If Jurassic Park is a crash course in all manner of captivating scientific lore, that’s not why directors Joe Dante and Tim Burton and Columbia’s Peter Guber and Jon Peters reportedly pursued Crichton with offers of even more money than Universal paid. All Hollywood was after him because Jurassic Park is irresistibly cinematic. Spielberg will get the tallest, darkest supporting cast in Hollywood: titanic Apatosaurs, poison-spitting Dilophosaurs, Procompsognathids (”Compys”) with five E.T.-like fingers and a sweet tooth for baby humans, and — scariest of all — packs of Velociraptors, the fastest, smartest, most Alien-like predators that ever stomped the earth. The rampaging dinosaurs afford Spielberg a richer dramatic trove to plunder than he had with, say, the Indiana Jones movies. Jurassic Park boasts chase scenes through treacherous waterfalls; secret passageways with large pupils glowing in the dark; terrified children glimpsing, in a flash of midnight lightning, a Tyrannosaurus rex eyeball peering into their jeep’s window.

But even in crass commercial terms, Jurassic Park‘s most savory thrills depend on the logic of the prehistoric predators’ behavior. ”The challenge was to make animals that worked,” says Crichton, ”that seemed consistent without being too explicit or too bounded.” Jurassic Park could be the first adventure film to give moviegoers a glimpse inside the mind of a dinosaur.

The plot of Jurassic Park points up the folly of thinking that mankind can duplicate nature.
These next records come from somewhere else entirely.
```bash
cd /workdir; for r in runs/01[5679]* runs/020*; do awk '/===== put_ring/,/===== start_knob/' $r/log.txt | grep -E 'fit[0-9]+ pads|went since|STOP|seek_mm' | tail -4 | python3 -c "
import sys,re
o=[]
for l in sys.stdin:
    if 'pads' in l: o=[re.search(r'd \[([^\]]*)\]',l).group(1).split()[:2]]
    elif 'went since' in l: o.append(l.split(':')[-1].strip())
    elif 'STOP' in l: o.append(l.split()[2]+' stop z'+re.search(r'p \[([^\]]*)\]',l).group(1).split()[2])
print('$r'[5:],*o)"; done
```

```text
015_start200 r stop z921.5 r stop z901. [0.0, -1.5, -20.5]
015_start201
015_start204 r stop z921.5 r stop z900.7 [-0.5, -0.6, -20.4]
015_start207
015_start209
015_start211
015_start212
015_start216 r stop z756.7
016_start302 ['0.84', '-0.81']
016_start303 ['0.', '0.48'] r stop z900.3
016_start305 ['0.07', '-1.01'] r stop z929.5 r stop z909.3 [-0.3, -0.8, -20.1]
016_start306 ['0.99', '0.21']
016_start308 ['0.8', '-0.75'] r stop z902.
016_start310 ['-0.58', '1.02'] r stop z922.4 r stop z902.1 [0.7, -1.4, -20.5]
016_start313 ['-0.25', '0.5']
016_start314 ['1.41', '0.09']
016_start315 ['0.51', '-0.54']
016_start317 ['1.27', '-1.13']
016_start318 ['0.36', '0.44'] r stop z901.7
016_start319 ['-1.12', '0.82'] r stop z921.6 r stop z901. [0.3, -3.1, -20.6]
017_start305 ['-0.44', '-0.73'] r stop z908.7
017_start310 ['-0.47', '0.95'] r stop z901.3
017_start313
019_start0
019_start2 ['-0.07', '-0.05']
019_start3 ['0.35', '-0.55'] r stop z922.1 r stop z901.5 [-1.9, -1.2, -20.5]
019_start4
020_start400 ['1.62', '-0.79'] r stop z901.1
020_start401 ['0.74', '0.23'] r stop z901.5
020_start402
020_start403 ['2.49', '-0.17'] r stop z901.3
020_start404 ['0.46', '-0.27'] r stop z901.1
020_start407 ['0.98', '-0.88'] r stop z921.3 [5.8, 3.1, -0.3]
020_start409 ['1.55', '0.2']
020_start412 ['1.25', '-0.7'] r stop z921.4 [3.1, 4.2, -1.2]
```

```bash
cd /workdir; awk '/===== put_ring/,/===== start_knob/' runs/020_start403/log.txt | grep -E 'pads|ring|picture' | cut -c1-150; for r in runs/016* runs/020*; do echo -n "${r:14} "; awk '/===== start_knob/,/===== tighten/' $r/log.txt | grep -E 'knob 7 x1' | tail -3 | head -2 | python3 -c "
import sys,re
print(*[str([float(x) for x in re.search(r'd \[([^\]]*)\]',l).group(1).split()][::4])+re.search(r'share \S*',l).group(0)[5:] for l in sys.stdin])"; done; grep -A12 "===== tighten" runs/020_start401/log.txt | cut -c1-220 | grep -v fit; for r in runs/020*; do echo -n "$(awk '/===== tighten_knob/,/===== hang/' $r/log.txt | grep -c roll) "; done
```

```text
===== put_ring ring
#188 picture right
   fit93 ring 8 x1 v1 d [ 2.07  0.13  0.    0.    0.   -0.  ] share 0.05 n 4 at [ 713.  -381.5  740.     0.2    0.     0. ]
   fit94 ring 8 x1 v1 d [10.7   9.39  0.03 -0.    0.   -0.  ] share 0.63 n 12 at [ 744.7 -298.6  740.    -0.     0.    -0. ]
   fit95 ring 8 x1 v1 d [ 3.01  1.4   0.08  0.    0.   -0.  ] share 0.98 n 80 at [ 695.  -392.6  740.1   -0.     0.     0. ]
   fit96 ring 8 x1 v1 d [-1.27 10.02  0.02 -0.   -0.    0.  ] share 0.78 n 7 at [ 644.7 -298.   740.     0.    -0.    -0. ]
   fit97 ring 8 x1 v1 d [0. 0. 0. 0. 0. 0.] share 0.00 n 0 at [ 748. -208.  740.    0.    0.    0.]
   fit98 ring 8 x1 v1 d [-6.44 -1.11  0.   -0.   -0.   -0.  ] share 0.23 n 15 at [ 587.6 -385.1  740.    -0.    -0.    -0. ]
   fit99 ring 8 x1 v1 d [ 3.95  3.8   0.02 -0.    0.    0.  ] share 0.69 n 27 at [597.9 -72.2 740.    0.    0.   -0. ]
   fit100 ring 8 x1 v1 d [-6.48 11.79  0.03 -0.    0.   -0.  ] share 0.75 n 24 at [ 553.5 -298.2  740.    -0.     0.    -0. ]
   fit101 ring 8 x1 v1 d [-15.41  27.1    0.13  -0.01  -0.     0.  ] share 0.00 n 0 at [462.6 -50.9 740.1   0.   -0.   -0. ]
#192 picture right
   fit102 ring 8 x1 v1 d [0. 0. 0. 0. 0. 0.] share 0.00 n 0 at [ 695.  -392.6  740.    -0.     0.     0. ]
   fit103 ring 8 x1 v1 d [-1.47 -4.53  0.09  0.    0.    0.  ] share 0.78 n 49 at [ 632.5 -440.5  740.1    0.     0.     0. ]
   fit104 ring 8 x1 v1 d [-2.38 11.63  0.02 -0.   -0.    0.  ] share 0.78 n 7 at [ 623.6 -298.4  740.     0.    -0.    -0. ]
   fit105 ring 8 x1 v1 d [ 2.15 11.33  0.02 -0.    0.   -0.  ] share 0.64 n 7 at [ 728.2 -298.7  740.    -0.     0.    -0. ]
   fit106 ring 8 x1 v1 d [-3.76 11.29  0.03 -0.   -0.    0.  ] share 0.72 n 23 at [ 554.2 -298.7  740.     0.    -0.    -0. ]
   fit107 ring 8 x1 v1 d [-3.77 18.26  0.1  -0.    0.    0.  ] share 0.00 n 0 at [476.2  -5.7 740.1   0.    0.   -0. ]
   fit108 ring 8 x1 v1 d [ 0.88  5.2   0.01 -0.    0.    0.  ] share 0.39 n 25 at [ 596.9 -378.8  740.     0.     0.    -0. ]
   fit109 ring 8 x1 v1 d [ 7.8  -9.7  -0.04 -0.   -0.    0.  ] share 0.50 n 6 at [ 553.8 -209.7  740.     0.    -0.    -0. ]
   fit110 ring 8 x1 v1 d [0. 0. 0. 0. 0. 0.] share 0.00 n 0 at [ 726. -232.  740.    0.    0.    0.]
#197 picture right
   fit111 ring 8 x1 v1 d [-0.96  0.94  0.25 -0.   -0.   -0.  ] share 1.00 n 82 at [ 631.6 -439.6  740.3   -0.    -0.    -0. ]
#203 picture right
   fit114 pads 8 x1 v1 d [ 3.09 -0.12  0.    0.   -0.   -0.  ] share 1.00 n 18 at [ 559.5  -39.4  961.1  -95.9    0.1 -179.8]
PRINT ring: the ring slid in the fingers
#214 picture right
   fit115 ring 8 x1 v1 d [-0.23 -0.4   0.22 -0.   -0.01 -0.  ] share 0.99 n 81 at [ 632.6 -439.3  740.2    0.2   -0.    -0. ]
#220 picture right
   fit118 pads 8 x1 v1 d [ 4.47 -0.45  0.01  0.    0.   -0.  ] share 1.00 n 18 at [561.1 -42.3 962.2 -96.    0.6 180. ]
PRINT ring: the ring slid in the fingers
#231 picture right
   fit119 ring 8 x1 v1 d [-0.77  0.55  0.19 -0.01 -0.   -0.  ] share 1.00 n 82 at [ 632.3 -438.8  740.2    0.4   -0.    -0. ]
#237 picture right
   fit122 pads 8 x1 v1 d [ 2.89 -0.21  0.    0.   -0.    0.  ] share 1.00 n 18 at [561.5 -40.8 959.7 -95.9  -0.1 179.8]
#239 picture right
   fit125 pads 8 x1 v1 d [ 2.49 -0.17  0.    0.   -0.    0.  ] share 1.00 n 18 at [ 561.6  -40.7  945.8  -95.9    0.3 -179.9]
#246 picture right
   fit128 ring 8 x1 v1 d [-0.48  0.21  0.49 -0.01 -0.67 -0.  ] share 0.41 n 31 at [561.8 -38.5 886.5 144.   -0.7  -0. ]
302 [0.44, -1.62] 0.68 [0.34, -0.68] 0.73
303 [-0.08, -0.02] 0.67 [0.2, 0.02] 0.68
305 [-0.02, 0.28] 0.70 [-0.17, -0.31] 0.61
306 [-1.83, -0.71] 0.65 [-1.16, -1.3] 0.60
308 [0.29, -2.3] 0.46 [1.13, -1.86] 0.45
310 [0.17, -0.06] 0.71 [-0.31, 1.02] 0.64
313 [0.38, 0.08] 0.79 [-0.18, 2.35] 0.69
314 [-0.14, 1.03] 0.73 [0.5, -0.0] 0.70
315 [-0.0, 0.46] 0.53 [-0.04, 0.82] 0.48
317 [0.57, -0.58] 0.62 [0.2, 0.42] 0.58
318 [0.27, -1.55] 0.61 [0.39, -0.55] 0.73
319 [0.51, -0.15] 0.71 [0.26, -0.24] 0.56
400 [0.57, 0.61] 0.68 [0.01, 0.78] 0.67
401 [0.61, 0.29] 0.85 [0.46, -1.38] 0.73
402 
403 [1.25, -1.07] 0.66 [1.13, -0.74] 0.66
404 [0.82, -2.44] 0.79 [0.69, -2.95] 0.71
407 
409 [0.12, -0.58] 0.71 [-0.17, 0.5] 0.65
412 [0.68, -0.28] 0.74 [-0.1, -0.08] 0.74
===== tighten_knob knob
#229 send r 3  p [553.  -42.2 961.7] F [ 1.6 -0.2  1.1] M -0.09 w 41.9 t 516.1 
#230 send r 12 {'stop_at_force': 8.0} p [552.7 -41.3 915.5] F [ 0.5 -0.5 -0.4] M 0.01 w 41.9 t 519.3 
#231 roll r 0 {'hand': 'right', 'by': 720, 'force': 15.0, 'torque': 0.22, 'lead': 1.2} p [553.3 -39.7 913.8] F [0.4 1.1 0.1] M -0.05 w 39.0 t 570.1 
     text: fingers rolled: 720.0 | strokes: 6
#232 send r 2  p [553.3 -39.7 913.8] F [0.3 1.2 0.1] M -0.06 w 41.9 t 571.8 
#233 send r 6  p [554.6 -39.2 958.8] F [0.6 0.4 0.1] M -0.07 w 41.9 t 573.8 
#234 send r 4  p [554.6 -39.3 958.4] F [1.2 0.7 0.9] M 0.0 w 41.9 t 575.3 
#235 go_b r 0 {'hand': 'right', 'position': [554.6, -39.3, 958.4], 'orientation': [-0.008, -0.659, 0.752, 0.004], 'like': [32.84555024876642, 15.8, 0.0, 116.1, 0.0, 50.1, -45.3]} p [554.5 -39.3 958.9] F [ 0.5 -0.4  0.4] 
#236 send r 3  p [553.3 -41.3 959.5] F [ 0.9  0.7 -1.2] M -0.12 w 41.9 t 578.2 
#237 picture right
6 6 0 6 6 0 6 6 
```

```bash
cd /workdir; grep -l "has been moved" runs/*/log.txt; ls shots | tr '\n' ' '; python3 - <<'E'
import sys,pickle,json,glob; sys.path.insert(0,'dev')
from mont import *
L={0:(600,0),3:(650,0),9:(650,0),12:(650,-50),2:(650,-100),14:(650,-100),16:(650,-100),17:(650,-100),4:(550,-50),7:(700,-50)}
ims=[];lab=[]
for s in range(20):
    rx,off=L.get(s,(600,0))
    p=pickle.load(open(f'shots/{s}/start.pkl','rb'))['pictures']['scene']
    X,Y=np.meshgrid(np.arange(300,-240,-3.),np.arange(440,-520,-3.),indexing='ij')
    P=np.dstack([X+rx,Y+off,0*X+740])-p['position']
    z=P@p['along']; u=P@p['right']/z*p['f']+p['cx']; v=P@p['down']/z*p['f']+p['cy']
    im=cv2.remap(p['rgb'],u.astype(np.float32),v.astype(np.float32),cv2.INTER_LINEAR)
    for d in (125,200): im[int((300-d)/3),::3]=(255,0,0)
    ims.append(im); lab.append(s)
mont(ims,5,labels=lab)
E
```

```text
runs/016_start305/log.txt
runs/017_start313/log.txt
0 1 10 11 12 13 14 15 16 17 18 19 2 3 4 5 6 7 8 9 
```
But the book’s primal appeal is rooted in the compulsion we all feel to do so. And there are few chapters of natural history we would more like to reopen than the one starring the reptile giants who make us mammals look anticlimactic. Crichton’s first daughter, borne by his fourth and present wife, Anne-Marie Martin, a couple of years ago, exemplifies the yearning we feel. ”One day when she was 1 1/2,” he recalls, ”I was about to take her to the zoo. ‘What kind of animals do they have there?’ she asked. I said, ‘Well, zebras and bears,’ and she shouted, ‘DINOSAURS!’ I guess she thought we’d just never gotten to the dinosaur section before.” Crichton chuckles. ”Dinosaurs — everybody wants to see them. I want to see them.” If all goes according to plan, her daddy and Mr. Spielberg will unleash them on a shuddering world in June 1992.